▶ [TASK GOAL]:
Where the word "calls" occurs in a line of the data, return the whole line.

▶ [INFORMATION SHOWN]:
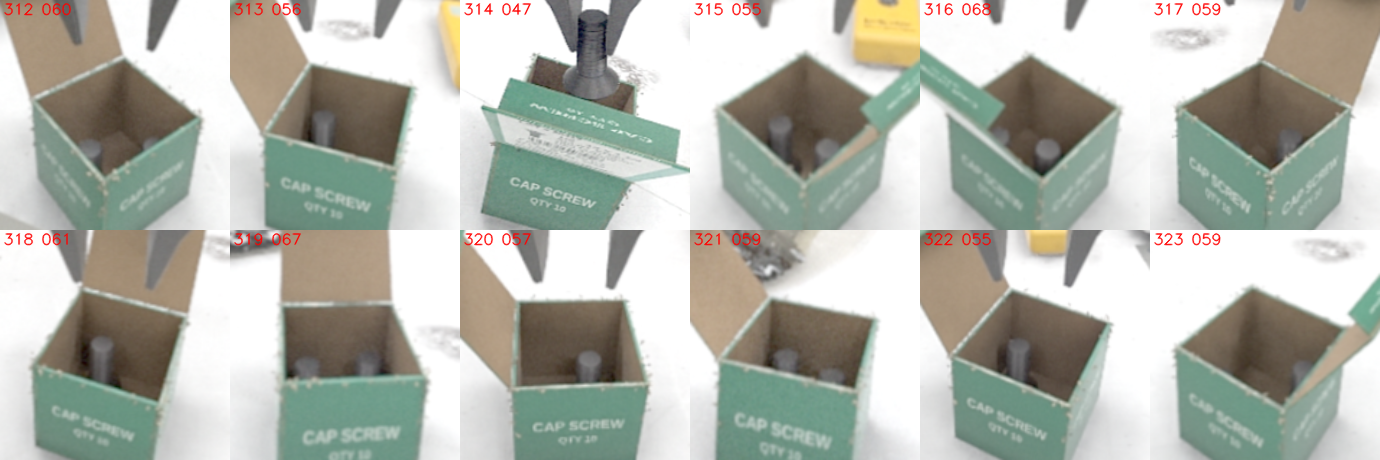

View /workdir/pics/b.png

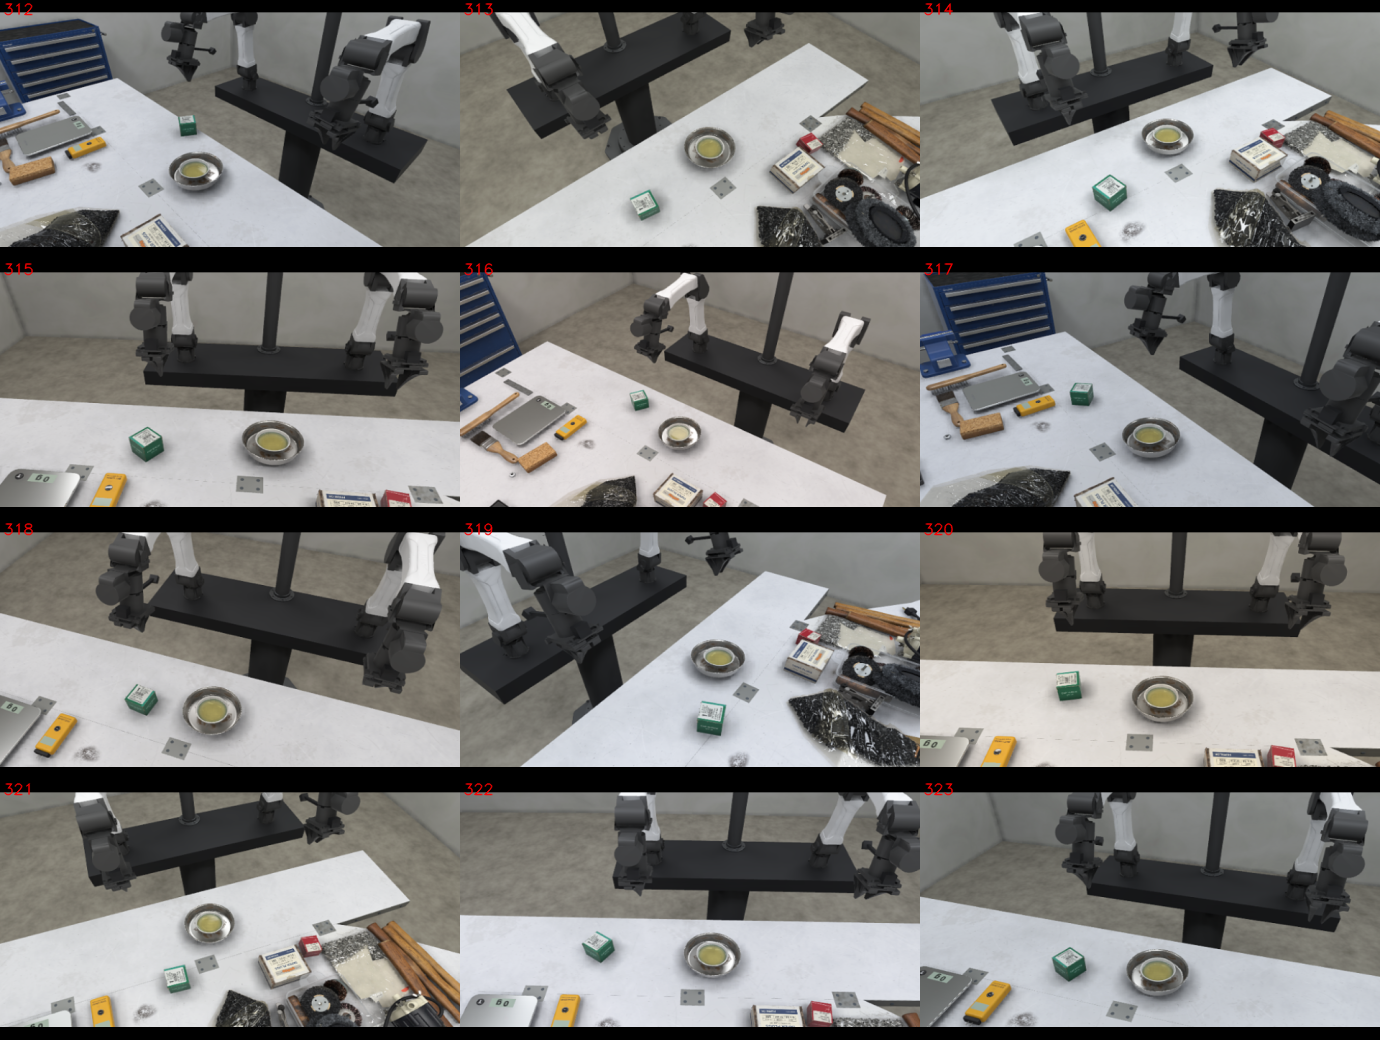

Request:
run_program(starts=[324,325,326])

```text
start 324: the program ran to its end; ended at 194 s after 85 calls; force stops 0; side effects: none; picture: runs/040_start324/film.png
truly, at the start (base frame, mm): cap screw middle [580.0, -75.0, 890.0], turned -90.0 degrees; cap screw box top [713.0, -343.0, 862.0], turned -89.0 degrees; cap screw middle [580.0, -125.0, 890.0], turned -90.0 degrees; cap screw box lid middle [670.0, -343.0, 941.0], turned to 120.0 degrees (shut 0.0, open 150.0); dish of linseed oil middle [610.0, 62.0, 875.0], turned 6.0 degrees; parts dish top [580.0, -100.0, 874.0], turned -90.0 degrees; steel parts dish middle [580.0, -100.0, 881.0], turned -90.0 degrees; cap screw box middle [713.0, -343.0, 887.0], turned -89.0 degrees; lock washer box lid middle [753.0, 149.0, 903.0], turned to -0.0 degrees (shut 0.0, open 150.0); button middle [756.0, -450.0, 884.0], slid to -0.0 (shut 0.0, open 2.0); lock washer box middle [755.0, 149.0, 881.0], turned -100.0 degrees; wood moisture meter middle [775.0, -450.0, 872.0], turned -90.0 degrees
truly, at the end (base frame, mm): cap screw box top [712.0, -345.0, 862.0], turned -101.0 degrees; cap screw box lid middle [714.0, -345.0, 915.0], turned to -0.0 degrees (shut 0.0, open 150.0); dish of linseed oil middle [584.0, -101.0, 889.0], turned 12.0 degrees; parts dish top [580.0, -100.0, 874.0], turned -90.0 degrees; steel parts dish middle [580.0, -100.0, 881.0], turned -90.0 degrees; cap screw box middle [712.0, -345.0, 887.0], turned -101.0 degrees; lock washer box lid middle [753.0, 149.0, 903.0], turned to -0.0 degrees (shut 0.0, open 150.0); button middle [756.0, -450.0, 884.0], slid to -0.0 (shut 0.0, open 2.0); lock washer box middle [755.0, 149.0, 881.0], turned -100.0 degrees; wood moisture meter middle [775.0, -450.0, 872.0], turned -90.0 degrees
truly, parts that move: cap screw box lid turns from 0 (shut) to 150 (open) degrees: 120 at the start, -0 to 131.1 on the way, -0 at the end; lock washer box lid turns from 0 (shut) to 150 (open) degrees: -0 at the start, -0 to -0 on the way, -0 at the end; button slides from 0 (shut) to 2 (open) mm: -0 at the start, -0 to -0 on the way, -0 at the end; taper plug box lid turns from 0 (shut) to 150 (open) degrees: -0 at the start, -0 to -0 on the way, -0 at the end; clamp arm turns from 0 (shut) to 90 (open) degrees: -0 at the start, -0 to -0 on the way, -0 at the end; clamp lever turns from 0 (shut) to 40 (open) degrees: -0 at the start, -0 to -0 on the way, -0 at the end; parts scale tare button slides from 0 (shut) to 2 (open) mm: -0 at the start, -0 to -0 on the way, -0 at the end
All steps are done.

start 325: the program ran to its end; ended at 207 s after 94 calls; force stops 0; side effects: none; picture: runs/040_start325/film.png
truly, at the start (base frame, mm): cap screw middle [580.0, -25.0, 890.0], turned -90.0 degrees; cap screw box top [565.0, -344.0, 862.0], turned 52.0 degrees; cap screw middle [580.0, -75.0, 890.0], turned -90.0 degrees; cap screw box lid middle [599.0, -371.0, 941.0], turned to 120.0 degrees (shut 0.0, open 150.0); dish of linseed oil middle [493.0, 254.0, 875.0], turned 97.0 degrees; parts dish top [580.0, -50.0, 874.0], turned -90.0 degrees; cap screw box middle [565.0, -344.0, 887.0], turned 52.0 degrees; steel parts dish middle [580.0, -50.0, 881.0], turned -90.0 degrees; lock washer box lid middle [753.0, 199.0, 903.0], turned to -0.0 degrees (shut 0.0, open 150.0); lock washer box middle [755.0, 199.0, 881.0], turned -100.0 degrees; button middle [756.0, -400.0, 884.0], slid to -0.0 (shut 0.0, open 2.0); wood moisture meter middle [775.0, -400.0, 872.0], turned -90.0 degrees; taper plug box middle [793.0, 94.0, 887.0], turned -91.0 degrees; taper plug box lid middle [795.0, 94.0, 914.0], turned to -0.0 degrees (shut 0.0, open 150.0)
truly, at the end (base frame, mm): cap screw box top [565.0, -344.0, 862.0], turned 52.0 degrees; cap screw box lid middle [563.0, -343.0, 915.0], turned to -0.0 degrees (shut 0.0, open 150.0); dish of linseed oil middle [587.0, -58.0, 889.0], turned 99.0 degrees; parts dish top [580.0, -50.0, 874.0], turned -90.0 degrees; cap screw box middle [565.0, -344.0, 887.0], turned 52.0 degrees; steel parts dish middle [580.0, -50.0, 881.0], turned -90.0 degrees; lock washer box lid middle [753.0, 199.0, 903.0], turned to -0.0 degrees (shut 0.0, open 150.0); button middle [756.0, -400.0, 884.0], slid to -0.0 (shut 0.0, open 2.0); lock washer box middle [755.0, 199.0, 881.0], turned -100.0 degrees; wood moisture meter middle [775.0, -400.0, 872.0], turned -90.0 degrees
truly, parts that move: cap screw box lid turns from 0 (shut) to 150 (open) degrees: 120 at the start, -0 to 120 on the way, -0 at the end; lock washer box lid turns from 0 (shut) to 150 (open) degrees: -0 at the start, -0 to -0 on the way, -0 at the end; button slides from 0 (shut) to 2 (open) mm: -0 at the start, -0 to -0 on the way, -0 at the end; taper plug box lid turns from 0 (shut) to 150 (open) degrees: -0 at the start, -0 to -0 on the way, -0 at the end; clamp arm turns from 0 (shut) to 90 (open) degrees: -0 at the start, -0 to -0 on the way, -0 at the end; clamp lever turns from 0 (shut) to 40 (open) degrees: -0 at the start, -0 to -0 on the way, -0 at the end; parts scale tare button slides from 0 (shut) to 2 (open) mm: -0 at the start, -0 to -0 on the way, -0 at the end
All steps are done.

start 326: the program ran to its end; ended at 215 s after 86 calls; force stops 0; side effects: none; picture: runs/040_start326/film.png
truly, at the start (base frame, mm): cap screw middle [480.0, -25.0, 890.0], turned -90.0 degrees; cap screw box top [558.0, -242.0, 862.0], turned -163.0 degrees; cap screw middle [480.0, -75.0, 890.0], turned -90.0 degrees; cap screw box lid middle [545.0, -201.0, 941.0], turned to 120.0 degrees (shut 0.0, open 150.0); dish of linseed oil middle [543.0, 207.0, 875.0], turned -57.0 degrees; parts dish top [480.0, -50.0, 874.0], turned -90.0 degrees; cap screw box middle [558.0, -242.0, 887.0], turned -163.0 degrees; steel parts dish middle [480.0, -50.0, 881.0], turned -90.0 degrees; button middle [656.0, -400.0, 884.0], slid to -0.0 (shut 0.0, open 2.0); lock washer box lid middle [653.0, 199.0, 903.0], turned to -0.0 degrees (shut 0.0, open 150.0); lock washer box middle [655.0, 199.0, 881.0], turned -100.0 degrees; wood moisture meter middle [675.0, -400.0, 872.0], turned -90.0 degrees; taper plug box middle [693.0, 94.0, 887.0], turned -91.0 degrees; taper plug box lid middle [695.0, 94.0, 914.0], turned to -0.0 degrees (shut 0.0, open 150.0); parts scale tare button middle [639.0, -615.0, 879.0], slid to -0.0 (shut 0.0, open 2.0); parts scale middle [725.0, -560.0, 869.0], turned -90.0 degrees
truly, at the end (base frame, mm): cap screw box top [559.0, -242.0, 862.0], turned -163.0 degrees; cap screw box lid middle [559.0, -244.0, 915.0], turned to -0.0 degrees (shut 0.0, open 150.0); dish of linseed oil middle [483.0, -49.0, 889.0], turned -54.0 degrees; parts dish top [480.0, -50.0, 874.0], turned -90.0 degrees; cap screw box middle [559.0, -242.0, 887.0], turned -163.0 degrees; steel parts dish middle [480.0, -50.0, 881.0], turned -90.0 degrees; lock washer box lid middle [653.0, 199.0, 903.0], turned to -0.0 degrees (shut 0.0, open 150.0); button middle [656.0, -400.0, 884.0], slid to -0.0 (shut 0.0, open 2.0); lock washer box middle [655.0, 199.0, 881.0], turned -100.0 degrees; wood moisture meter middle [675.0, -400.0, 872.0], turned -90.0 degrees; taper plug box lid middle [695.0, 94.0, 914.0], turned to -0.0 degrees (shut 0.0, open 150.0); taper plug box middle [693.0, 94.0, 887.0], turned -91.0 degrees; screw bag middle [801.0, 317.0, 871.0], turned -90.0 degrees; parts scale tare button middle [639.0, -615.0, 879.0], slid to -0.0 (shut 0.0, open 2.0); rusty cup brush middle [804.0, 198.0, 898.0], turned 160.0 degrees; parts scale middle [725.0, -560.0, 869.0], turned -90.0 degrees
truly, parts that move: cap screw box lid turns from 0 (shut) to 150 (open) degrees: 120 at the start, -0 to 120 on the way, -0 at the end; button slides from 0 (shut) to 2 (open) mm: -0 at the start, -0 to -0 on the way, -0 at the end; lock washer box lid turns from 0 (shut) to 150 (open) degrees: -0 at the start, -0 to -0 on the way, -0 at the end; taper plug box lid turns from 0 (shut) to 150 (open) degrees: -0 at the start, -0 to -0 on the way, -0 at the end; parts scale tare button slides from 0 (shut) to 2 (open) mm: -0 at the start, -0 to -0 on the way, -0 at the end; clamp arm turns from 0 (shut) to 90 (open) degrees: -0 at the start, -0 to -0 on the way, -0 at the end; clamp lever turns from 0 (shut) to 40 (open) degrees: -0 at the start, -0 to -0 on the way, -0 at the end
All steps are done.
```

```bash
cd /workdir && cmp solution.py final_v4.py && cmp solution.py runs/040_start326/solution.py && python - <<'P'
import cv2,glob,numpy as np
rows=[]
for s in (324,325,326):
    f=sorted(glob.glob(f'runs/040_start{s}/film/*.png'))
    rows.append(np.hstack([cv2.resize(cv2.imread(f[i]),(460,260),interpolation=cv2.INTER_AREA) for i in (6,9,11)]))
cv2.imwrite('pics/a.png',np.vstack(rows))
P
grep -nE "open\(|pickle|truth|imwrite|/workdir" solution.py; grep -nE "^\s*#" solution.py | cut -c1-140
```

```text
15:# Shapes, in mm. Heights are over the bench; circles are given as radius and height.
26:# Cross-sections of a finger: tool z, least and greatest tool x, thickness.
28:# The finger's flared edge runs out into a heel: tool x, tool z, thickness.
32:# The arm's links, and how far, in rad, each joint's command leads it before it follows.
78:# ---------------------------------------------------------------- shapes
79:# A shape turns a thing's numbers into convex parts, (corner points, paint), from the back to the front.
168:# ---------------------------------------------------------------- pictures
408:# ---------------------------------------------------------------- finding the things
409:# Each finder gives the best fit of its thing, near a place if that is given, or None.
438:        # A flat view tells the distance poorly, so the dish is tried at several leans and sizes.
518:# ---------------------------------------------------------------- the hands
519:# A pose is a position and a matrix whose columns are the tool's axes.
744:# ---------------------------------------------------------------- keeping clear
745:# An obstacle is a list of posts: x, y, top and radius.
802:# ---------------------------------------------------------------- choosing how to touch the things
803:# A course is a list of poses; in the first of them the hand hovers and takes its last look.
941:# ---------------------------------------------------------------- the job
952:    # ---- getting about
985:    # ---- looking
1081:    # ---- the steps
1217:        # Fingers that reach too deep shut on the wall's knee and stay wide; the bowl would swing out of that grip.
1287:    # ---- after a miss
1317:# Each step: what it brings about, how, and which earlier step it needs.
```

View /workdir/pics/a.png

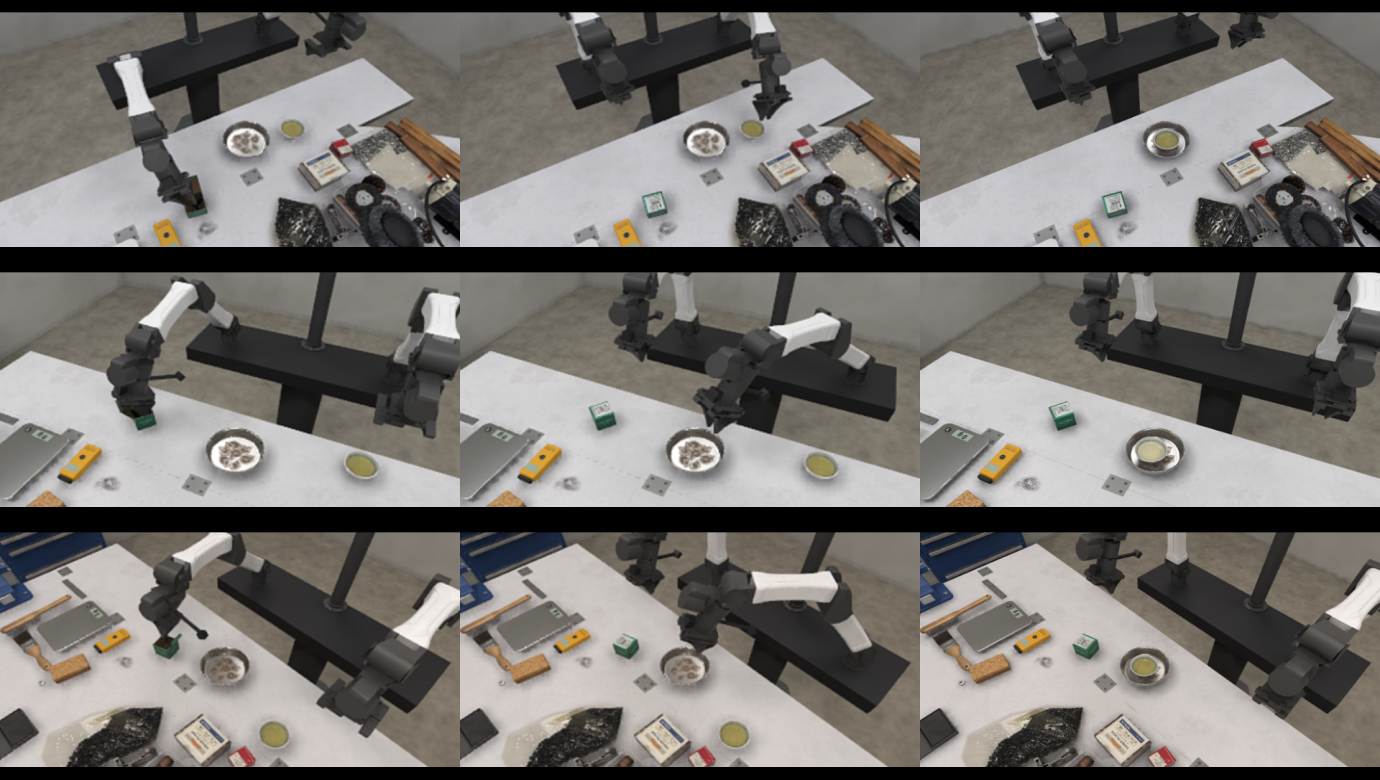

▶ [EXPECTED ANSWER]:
start 324: the program ran to its end; ended at 194 s after 85 calls; force stops 0; side effects: none; picture: runs/040_start324/film.png
start 325: the program ran to its end; ended at 207 s after 94 calls; force stops 0; side effects: none; picture: runs/040_start325/film.png
start 326: the program ran to its end; ended at 215 s after 86 calls; force stops 0; side effects: none; picture: runs/040_start326/film.png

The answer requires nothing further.